Our heads swiveled a fast and simultaneous quarter turn toward each other, eyes meeting under raised eyebrows, identical bemused smiles on our lips. The grade of the class valedictorian in the Culinary School Professional Chef’s program had just been announced, 94.2. My grade had come in the mail a few days before, 94.09. I was salutatorian .My husband whispered, “Perfect! You tied for first and don’t have to give the speech!” The rest of the ceremonies continued in a happy blur of additional awards, of newly bestowed diplomas and toques. I basked in the proud smiles of my husband and daughter, the warmth of our mutual achievements with my classmates .It was a wonderful day, the culmination of one of the most physically grueling and mentally challenging endeavors I have ever undertaken. Culinary school is a young person’s game and I am young only in spirit. I leaned in, I gave it my all, and here I was graduating with high honors. Perfect, right? Wrong.
One of the simultaneously most encouraging and discouraging things I’ve found in my life is that I am still learning about myself. It is discouraging because I really would have hoped I would be further along in some of these areas by this point. I mean, really! But I suppose more encouraging than not because we do seem to be able to learn, in baby steps, new things in all these new adventures. My life lesson came here; I spent the two weeks following my euphoric graduation depressed, even shamed for not having come in first . I could tell my instructors expected I would, and I knew my food was consistently good. I let them down I thought, I let myself down. If only, I thought, I hadn’t been on a train stalled for an hour on the way in to my final practicum, the “creative”, and my carefully packed ice cream component of the dessert hadn’t begun to melt in spite of the ice packed around it, destroying the texture…. If only my portfolio grade had been one percentage point higher,i f only I had done this, done that. I was torturing myself with “what if” scenarios .
Hold on, I thought, clearly there is something here I need to stop and try to understand. How could I let such a richly rewarding year turn into so much dross simply because of not, by the slimmest of margins, for that matter regardless of margins, being the “best”. Why does this matter so much? Why is external validation still important at all at my age? Shouldn’t I be past this?

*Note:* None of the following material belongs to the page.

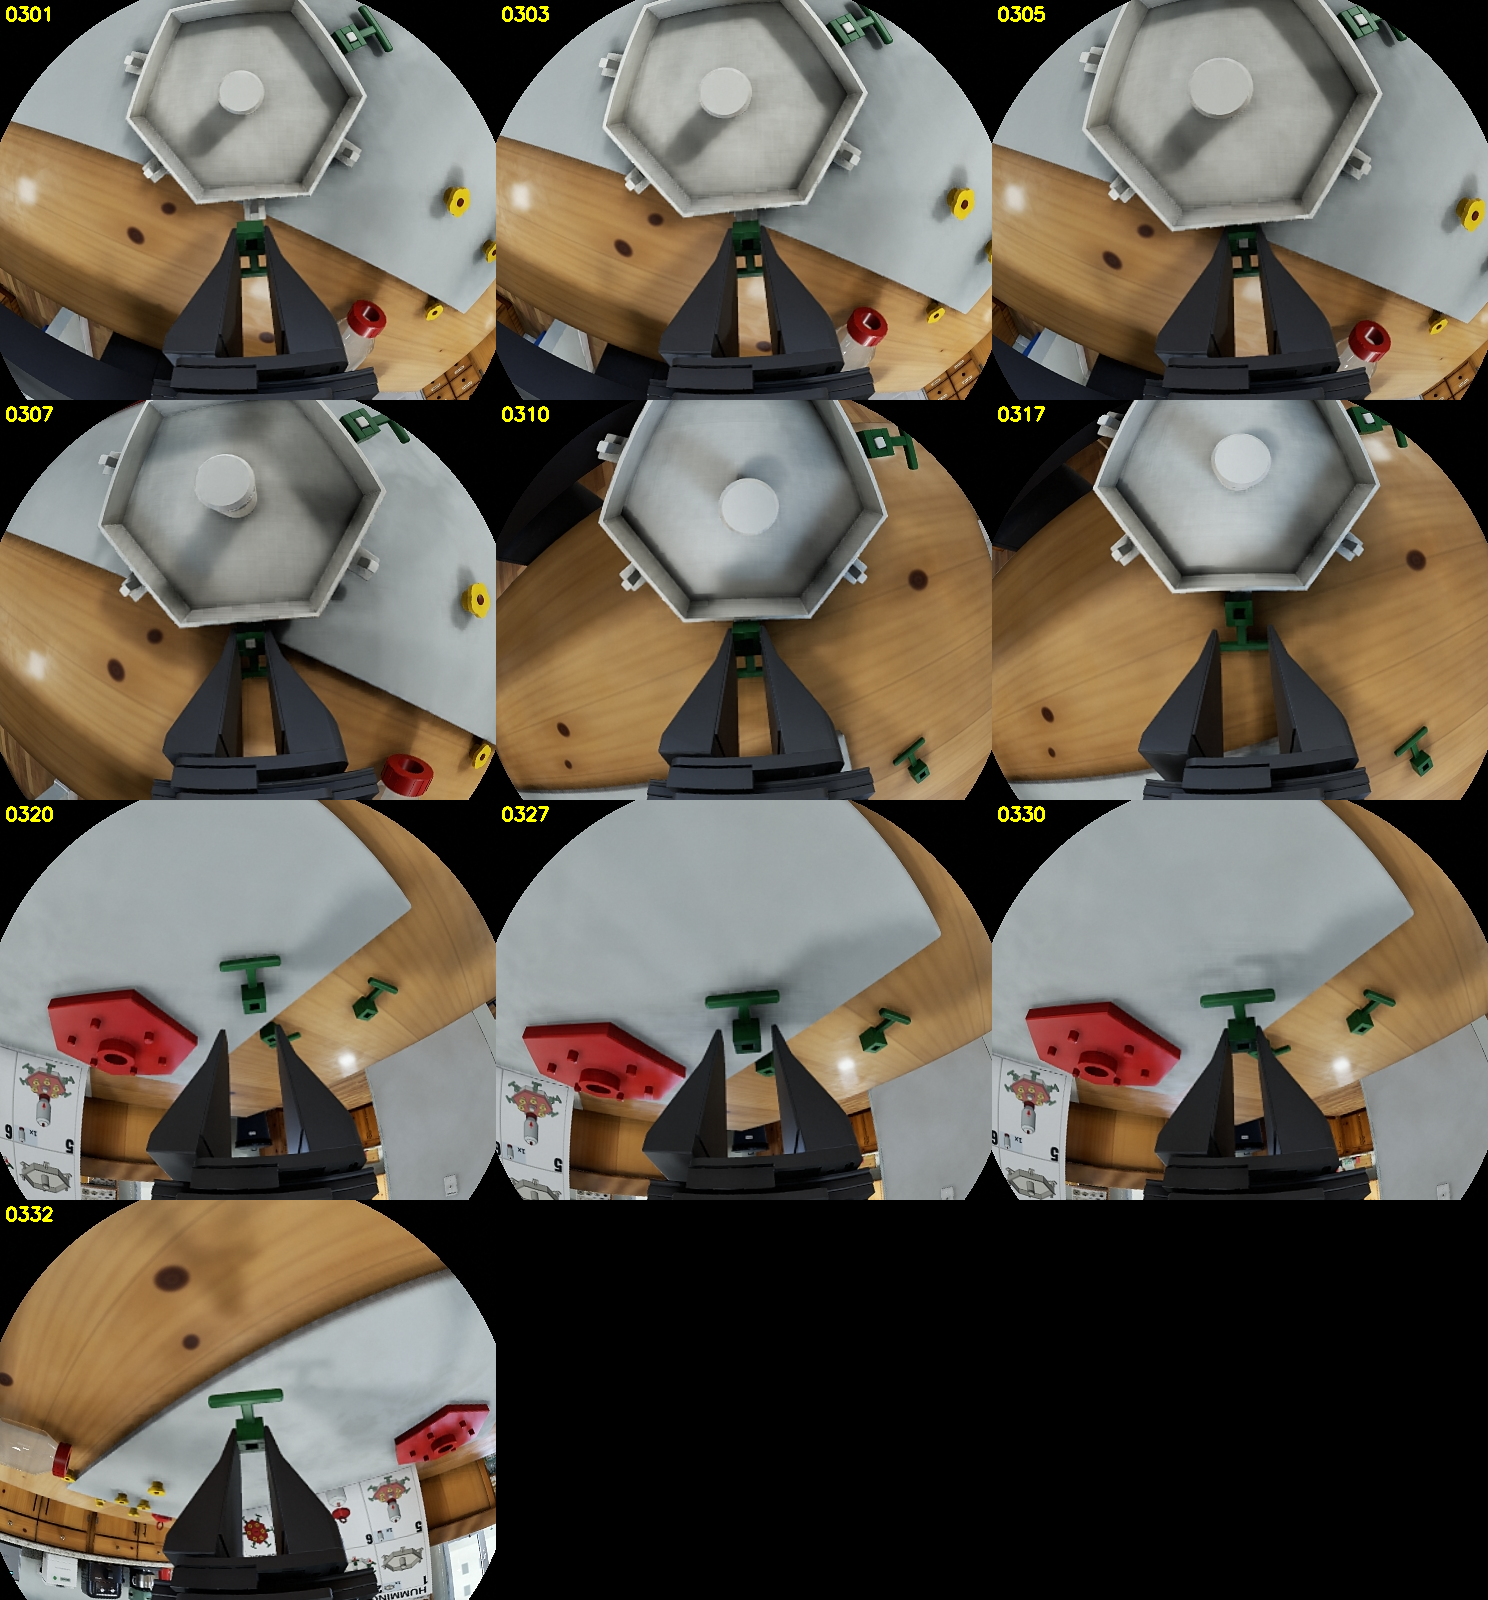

My husband thinks it is because my mother always demanded excellence in everything I did. I’m not sure that is exactly right but it was certainly true that a gold star accomplishment gave me a temporary safe harbor in my tempestuous upbringing. There was no such thing as “good enough” actually being good enough, it wouldn’t make me feel safe in her love, even though I probably was. Her love just didn’t feel unconditional to me, it felt like a prize to be won . I think it has to do also with my natural temperament, having to prove myself, to myself…over and over. But here is the thing, I am a grownup, no one can keep me feeling safe but me and I am the most qualified person to judge the worth of my work.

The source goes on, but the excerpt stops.